EU geht wichtigen Schritt, um Menschen europaweit vor Luftverschmutzung zu schützen

Gesundheitsexpert:innen begrüßen die gestern im Trilog erzielte Einigung zur Aktualisierung der EU-Luftqualitätsrichtlinie (Ambient Air Quality Directive). Sie appellieren an die deutschen Europaabgeordneten und die Bundesregierung, diese nun zügig anzunehmen.

Im Trilog haben sich die Verhandelnden des Europäischen Parlaments, der Belgischen Ratspräsidentschaft und der Europäischen Kommission am Dienstagabend darauf geeinigt, die Grenzwerte für zentrale Luftschadstoffe zu aktualisieren, die Anforderungen für Luftqualitäts-Monitoring zu verbessern und die Bevölkerung und vor allem besonders gefährdete Gruppen besser darüber zu informieren, wie sie ihre Gesundheit vor Luftverschmutzung schützen können. Der Gesetzentwurf enthält zudem neue Regelungen für den Zugang zu Recht und Schadensersatzansprüchen.

Die erzielte Einigung ist jedoch nur vorläufig. Damit sie – mit einer Umsetzungsfrist von zwei Jahren – in Kraft treten kann, muss sie noch vom Europäischen Parlament sowie vom Rat angenommen werden.
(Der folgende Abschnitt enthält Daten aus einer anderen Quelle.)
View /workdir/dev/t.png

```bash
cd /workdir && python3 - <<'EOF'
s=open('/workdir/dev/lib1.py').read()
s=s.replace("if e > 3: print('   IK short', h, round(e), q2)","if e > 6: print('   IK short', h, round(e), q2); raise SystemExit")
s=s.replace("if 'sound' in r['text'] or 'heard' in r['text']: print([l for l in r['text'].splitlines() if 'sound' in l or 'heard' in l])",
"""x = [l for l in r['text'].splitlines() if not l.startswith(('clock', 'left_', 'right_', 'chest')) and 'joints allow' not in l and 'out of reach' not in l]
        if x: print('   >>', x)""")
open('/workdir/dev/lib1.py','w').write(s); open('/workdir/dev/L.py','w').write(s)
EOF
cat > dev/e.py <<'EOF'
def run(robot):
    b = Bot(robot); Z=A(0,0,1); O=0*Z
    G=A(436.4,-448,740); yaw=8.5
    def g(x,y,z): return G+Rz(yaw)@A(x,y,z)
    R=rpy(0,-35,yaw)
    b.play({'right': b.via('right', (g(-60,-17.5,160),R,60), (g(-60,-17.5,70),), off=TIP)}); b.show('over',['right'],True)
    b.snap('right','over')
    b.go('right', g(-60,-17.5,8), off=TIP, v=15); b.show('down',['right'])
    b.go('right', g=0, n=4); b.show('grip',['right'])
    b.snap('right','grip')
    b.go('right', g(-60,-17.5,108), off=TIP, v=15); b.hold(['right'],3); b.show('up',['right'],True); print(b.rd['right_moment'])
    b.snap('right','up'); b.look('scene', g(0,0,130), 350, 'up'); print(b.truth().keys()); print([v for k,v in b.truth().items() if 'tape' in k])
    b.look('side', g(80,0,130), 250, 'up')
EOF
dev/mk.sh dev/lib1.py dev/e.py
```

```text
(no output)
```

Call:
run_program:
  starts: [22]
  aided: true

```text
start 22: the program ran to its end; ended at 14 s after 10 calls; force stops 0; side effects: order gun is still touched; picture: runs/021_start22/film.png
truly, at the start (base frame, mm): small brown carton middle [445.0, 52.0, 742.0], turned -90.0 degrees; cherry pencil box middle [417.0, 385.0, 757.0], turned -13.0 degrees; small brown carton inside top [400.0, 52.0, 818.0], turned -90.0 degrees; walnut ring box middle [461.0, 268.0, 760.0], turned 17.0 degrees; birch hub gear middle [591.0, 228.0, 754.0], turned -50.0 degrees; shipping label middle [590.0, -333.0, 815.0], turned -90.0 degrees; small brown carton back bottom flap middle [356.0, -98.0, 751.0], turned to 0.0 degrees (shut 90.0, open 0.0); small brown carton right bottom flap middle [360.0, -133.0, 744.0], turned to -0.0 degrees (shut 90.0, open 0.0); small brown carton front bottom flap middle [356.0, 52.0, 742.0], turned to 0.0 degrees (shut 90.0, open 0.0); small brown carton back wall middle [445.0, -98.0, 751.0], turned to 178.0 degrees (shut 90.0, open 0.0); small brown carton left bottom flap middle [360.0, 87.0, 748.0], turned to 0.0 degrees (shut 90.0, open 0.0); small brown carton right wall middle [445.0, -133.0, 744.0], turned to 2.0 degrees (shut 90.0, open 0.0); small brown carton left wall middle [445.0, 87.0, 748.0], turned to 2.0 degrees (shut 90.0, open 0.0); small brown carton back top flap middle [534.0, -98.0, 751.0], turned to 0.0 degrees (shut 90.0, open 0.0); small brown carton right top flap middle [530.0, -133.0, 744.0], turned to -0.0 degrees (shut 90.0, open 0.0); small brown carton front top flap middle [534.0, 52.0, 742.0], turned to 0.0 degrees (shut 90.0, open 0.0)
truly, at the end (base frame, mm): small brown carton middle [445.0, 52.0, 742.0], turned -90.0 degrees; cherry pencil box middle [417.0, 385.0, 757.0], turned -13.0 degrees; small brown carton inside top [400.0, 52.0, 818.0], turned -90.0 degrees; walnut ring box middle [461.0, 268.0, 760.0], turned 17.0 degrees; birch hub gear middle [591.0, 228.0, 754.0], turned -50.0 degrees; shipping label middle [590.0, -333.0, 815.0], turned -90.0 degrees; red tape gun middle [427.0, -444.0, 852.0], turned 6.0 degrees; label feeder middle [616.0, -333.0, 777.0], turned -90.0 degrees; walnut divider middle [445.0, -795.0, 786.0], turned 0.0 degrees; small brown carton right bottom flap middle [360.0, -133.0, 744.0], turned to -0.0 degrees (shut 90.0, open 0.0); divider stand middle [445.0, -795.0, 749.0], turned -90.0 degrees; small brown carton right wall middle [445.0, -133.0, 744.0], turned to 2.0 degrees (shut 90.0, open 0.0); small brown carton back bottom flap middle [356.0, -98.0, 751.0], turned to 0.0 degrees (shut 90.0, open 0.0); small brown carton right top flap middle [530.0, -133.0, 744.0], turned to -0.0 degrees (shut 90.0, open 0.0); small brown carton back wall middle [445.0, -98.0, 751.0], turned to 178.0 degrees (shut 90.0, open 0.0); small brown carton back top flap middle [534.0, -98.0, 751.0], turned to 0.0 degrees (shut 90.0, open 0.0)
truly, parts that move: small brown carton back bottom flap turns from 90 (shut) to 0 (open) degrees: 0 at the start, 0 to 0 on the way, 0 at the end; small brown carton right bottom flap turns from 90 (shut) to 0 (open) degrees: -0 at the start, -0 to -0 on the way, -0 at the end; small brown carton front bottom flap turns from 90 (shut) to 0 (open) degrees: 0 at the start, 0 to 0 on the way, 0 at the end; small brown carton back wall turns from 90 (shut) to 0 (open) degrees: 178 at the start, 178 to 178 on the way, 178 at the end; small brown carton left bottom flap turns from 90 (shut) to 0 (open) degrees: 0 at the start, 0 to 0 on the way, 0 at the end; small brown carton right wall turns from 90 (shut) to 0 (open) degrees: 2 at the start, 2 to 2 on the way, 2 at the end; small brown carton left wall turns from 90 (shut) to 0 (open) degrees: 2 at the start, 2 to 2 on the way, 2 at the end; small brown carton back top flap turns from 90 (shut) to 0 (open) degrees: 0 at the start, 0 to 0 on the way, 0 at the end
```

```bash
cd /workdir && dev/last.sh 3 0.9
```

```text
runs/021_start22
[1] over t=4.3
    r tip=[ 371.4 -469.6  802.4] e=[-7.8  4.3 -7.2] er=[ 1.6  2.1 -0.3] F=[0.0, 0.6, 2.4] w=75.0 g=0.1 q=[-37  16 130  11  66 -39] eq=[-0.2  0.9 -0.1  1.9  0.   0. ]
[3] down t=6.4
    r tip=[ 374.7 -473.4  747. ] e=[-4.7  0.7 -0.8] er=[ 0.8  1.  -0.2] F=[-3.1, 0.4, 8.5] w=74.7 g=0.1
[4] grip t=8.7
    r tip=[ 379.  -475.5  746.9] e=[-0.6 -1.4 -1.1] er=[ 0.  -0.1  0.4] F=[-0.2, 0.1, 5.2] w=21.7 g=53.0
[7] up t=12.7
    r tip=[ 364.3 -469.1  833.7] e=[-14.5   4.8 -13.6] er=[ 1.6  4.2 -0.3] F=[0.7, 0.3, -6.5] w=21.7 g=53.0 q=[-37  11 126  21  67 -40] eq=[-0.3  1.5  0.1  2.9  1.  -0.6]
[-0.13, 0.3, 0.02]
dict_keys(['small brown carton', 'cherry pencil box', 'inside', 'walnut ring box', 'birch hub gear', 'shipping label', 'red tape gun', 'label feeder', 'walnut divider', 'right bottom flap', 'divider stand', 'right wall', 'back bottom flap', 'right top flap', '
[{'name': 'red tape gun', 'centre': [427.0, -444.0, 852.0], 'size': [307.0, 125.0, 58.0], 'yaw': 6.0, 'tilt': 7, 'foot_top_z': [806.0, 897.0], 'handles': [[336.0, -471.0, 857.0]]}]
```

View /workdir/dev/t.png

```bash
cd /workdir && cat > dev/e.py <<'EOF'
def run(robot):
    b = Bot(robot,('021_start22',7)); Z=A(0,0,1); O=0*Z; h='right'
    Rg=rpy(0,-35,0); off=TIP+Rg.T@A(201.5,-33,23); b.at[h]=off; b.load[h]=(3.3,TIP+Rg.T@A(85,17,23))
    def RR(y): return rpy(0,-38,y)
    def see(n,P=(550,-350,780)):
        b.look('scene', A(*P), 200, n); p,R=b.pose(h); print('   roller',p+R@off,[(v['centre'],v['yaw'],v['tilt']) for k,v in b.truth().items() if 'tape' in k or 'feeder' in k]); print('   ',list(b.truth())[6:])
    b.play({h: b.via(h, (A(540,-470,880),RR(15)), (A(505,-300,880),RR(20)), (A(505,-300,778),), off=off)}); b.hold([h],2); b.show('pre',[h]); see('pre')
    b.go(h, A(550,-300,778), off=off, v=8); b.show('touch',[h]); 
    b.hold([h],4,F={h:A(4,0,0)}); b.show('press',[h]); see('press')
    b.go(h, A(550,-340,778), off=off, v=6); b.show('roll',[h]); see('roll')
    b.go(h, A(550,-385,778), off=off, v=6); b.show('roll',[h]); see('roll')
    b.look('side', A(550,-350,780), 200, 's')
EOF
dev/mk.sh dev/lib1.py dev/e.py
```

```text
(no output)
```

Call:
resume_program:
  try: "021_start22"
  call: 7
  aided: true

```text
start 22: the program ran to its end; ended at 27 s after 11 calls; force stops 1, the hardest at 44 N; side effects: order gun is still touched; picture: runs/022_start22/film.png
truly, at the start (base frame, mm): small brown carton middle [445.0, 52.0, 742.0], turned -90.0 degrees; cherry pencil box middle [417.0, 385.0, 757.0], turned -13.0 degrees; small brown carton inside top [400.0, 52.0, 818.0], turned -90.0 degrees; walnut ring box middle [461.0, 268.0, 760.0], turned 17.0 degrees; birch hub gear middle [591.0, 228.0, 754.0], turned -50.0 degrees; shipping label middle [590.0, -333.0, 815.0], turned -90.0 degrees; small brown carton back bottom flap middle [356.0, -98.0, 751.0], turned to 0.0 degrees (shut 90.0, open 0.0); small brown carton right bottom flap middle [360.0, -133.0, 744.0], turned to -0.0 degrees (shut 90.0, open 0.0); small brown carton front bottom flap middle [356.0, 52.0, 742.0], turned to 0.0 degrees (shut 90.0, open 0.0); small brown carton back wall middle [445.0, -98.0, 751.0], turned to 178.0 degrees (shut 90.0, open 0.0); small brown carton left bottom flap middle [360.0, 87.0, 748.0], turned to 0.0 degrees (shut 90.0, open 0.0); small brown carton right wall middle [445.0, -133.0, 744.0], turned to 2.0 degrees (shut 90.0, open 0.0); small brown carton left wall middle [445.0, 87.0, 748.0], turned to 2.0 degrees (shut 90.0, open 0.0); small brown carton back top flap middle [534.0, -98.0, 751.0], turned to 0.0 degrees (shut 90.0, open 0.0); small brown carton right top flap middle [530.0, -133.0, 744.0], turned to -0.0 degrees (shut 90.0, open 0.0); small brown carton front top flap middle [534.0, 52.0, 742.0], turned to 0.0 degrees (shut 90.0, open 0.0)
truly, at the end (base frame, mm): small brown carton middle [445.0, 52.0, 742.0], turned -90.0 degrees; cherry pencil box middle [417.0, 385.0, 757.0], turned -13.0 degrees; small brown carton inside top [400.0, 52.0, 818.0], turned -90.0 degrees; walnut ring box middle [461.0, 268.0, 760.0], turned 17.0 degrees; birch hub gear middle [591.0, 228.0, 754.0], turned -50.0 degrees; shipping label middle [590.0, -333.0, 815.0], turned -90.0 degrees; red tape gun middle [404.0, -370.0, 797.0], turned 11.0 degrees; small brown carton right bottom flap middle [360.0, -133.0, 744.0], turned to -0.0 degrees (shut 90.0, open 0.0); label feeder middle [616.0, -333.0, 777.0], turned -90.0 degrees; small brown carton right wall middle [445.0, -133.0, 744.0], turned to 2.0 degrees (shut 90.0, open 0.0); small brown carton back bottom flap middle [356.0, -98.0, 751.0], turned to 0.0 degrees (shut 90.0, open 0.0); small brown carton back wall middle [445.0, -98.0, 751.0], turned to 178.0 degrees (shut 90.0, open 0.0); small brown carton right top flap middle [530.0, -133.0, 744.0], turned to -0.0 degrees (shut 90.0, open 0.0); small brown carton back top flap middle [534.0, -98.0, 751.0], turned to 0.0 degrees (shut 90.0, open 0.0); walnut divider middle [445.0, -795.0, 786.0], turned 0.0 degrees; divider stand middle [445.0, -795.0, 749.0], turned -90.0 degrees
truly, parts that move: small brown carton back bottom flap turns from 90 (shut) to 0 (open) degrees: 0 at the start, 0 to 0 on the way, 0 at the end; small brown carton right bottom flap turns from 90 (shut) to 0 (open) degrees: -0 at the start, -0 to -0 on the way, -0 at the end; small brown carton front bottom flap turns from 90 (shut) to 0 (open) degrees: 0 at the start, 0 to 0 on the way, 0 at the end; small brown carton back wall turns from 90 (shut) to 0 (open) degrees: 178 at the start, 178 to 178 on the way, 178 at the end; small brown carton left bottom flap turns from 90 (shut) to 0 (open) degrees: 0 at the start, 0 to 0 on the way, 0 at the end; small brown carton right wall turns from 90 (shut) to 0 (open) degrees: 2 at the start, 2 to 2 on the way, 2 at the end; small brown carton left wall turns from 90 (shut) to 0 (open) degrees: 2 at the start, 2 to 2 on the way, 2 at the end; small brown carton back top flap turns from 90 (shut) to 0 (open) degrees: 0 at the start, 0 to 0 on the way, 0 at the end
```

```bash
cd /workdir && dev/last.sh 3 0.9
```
Luftverschmutzung belastet Gesundheit und Wirtschaft

Luftverschmutzung belastet die Gesundheit der Europäer:innen schwer, trifft aber auch die Wirtschaft hart. 97 % der Menschen in Städten atmen Luft ein, die als ungesund gilt, jedes Jahr zu Hunderttausenden Todesfällen führt und Milliarden Euro Gesundheitskosten zur Folge hat. Alle Menschen sind von Luftverschmutzung betroffen und besonders vulnerable Gruppen: Menschen mit Vorerkrankungen, Kinder, ältere Menschen, Schwangere und Menschen, die mit gesundheitlichen Ungleichheiten konfrontiert sind.

Europäische Gesundheitsverbände haben die Mitgliedstaaten gemeinsam aufgefordert, sich dafür einzusetzen, die nicht hinnehmbare Krankheitslast durch Luftverschmutzung durch wissenschaftlich und gesundheitlich begründete rechtsverbindliche Grenzwerte zu beenden.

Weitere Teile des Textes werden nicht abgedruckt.